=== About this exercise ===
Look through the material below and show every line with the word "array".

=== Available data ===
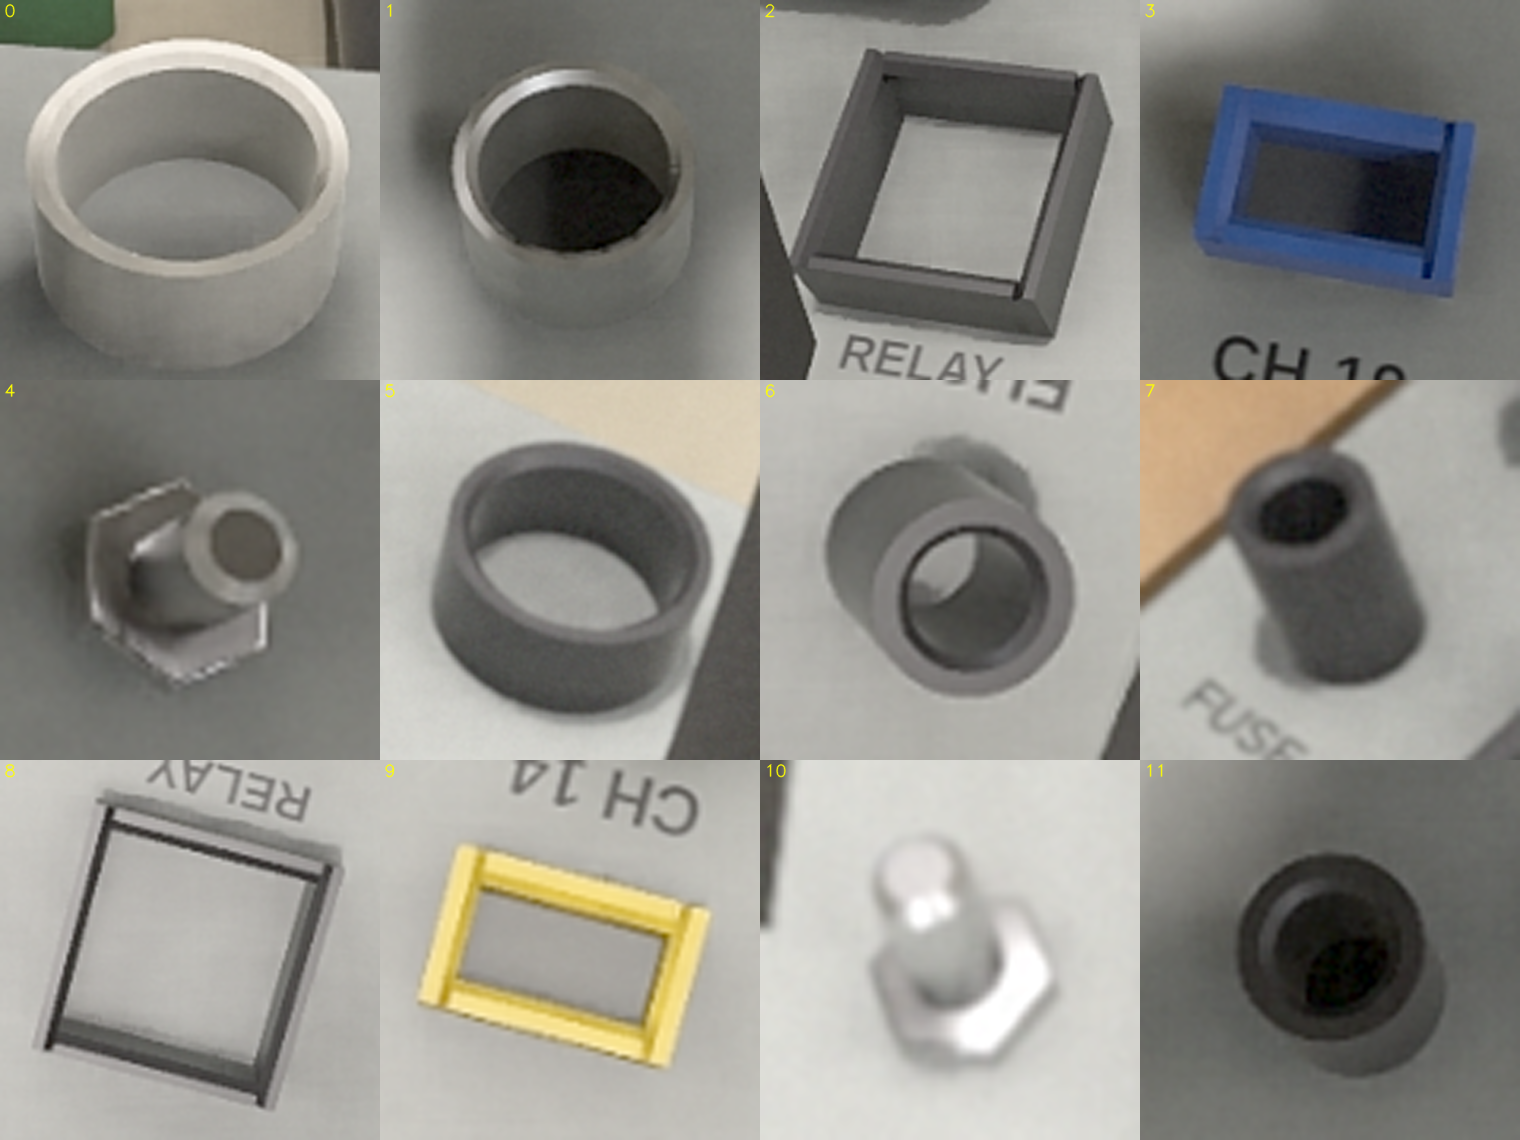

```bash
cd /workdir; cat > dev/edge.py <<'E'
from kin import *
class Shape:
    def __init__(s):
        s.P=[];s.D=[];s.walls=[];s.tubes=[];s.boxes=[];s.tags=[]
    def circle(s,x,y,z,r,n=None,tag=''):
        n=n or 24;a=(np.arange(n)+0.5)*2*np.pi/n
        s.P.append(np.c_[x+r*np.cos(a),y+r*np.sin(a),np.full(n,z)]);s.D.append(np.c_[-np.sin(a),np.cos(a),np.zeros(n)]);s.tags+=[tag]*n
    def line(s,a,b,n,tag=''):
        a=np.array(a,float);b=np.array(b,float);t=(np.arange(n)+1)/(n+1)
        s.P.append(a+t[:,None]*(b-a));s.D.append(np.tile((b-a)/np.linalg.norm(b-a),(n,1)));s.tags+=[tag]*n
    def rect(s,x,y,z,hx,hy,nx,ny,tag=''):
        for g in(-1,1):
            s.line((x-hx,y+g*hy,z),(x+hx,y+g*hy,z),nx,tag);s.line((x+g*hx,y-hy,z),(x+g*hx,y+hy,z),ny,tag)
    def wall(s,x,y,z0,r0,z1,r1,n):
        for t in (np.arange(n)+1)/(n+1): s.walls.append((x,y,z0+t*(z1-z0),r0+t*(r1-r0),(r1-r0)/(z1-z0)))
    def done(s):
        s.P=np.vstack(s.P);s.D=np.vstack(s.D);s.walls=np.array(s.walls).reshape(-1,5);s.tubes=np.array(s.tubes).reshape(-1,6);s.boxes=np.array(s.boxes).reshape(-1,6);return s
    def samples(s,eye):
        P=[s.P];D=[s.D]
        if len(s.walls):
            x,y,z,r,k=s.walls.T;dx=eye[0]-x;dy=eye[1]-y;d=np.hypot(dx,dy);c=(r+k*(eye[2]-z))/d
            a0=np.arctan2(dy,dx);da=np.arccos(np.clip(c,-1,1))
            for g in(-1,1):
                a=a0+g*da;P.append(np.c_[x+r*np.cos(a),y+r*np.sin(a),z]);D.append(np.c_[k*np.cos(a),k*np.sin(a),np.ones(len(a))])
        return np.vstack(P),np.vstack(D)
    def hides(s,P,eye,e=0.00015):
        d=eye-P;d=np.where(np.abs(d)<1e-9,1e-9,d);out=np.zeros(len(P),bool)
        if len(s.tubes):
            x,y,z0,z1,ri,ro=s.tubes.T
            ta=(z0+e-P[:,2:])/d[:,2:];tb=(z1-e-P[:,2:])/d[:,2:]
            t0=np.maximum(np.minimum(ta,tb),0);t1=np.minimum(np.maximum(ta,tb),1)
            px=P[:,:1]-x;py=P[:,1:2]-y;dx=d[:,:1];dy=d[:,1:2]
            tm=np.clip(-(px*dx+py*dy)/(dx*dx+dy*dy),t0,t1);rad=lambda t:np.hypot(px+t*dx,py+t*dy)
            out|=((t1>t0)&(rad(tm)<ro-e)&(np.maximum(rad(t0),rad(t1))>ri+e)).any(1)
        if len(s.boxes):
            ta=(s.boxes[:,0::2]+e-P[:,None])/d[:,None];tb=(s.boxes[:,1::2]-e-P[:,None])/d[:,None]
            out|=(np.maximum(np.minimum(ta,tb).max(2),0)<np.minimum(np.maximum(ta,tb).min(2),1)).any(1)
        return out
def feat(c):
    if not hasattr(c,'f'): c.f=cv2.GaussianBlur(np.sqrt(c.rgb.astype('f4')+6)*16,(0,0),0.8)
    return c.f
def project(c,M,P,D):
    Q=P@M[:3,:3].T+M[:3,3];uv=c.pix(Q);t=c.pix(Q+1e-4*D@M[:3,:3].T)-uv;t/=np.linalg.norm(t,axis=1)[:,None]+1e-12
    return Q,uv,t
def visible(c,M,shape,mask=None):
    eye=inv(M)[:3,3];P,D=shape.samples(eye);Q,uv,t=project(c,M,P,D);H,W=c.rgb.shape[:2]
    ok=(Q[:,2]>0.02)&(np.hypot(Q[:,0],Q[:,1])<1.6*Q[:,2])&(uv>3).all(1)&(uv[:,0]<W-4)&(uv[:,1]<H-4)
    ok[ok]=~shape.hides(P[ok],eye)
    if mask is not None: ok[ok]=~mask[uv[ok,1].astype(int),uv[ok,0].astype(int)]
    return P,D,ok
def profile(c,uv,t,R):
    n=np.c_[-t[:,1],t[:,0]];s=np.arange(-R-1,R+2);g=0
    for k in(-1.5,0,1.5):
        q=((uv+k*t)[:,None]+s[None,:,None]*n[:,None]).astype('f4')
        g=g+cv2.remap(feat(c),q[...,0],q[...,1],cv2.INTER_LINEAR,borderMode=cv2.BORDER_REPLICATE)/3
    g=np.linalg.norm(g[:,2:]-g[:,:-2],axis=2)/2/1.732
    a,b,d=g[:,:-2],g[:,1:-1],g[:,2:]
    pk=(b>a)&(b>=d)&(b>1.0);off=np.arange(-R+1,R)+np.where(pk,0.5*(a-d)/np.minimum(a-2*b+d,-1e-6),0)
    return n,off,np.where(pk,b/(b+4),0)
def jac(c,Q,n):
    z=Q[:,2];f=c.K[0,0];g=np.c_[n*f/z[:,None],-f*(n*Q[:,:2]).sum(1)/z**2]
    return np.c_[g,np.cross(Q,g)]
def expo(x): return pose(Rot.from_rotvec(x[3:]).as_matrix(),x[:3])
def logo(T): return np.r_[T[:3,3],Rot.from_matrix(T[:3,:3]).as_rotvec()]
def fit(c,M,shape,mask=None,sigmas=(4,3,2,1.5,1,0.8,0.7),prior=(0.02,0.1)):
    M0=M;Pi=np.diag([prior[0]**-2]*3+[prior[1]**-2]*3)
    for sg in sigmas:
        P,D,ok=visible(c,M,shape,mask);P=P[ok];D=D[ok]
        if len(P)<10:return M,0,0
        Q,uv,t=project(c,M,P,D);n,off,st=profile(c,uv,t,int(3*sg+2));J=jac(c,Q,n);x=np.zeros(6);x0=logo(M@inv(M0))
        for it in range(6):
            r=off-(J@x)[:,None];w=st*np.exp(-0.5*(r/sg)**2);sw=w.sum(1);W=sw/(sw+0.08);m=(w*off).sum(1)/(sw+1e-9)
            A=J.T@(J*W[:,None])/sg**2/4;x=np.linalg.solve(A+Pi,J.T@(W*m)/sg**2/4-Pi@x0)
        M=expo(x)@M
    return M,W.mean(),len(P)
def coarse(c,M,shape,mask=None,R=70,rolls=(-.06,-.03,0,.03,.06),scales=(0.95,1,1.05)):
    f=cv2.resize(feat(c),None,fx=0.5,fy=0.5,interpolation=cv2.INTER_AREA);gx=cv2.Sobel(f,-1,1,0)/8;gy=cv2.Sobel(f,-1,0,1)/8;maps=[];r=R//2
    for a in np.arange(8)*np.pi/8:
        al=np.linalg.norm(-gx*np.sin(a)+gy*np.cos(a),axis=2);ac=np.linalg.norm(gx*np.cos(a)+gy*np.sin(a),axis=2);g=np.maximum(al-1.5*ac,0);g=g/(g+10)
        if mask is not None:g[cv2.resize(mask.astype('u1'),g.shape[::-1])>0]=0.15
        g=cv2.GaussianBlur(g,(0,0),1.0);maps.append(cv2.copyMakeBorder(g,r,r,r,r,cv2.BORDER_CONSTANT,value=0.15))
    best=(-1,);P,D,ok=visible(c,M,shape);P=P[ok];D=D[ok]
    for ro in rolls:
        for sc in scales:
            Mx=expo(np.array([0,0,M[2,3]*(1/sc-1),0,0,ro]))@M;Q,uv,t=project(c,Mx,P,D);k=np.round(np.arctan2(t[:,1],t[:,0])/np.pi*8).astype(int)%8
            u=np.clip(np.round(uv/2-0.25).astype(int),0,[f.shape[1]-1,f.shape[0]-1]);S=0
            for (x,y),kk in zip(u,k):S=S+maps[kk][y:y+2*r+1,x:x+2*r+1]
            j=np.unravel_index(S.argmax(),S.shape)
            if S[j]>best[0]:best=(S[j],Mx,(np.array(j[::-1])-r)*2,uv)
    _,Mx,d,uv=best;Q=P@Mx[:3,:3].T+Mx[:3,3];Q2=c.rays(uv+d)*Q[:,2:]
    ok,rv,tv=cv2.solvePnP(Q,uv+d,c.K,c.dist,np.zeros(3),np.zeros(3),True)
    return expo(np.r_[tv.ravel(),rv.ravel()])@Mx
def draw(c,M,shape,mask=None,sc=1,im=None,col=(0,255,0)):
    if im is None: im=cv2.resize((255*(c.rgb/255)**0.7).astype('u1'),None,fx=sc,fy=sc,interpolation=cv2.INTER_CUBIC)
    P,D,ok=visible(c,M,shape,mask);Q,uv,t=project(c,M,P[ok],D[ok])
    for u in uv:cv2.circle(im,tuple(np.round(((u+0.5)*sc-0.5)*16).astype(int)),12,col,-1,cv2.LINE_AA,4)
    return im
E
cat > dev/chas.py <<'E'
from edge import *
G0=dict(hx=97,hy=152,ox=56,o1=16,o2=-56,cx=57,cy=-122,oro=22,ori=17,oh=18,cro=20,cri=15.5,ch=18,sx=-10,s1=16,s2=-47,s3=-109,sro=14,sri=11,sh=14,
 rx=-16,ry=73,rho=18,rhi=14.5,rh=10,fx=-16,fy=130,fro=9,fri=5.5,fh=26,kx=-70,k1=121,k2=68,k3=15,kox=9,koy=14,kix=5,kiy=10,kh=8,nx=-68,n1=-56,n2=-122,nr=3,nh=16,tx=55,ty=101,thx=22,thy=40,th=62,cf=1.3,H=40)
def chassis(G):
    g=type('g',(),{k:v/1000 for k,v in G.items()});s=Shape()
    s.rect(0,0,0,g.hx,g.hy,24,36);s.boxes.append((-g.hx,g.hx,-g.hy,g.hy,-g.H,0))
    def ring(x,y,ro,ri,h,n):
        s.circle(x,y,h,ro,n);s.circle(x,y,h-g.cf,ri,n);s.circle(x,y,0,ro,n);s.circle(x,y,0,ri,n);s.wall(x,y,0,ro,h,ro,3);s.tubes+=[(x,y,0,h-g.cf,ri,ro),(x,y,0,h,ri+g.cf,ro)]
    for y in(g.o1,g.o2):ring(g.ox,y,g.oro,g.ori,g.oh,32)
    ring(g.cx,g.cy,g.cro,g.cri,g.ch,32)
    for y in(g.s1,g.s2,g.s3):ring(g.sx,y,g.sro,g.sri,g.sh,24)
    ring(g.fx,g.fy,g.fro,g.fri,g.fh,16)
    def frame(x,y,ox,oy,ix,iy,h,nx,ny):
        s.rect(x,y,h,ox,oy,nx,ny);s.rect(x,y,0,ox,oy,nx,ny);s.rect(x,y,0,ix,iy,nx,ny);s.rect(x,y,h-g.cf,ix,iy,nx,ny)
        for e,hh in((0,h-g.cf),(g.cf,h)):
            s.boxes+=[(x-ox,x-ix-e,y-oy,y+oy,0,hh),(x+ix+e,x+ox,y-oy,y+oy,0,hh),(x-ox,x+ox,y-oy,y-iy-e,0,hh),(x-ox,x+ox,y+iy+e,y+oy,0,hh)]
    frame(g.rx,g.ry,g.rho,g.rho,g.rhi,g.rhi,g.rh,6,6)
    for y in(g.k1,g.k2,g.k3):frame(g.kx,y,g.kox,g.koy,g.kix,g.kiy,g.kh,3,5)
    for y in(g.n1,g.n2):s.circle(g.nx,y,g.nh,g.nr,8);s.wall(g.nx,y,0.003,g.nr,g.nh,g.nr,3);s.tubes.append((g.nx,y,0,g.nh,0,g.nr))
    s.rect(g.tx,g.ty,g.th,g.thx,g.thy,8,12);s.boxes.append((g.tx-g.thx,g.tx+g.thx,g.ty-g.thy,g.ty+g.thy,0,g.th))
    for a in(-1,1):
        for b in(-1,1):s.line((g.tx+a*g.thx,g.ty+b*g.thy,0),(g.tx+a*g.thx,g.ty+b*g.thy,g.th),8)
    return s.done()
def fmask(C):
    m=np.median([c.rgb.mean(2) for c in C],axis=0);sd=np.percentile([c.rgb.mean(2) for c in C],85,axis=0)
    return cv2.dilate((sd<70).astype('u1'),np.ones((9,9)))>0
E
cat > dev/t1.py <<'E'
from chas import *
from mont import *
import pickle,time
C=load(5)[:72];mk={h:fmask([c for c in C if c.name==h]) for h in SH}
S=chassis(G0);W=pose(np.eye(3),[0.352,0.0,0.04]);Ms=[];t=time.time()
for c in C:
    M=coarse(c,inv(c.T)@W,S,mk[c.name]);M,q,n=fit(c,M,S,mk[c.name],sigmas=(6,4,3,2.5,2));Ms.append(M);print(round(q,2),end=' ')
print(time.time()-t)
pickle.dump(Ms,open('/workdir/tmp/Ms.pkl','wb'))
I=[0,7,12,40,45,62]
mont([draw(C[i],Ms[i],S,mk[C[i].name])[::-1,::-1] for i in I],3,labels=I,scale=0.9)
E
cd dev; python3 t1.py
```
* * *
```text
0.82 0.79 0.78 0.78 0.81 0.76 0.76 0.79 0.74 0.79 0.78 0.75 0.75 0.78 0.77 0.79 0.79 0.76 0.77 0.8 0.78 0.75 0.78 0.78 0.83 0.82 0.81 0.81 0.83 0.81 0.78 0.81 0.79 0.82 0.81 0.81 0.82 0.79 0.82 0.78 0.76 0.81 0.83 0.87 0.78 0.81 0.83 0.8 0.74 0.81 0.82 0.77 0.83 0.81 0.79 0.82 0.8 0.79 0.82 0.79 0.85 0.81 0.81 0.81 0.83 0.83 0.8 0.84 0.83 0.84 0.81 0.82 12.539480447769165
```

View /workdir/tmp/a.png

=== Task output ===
        a=np.array(a,float);b=np.array(b,float);t=(np.arange(n)+1)/(n+1)
        s.P=np.vstack(s.P);s.D=np.vstack(s.D);s.walls=np.array(s.walls).reshape(-1,5);s.tubes=np.array(s.tubes).reshape(-1,6);s.boxes=np.array(s.boxes).reshape(-1,6);return s
            Mx=expo(np.array([0,0,M[2,3]*(1/sc-1),0,0,ro]))@M;Q,uv,t=project(c,Mx,P,D);k=np.round(np.arctan2(t[:,1],t[:,0])/np.pi*8).astype(int)%8
            if S[j]>best[0]:best=(S[j],Mx,(np.array(j[::-1])-r)*2,uv)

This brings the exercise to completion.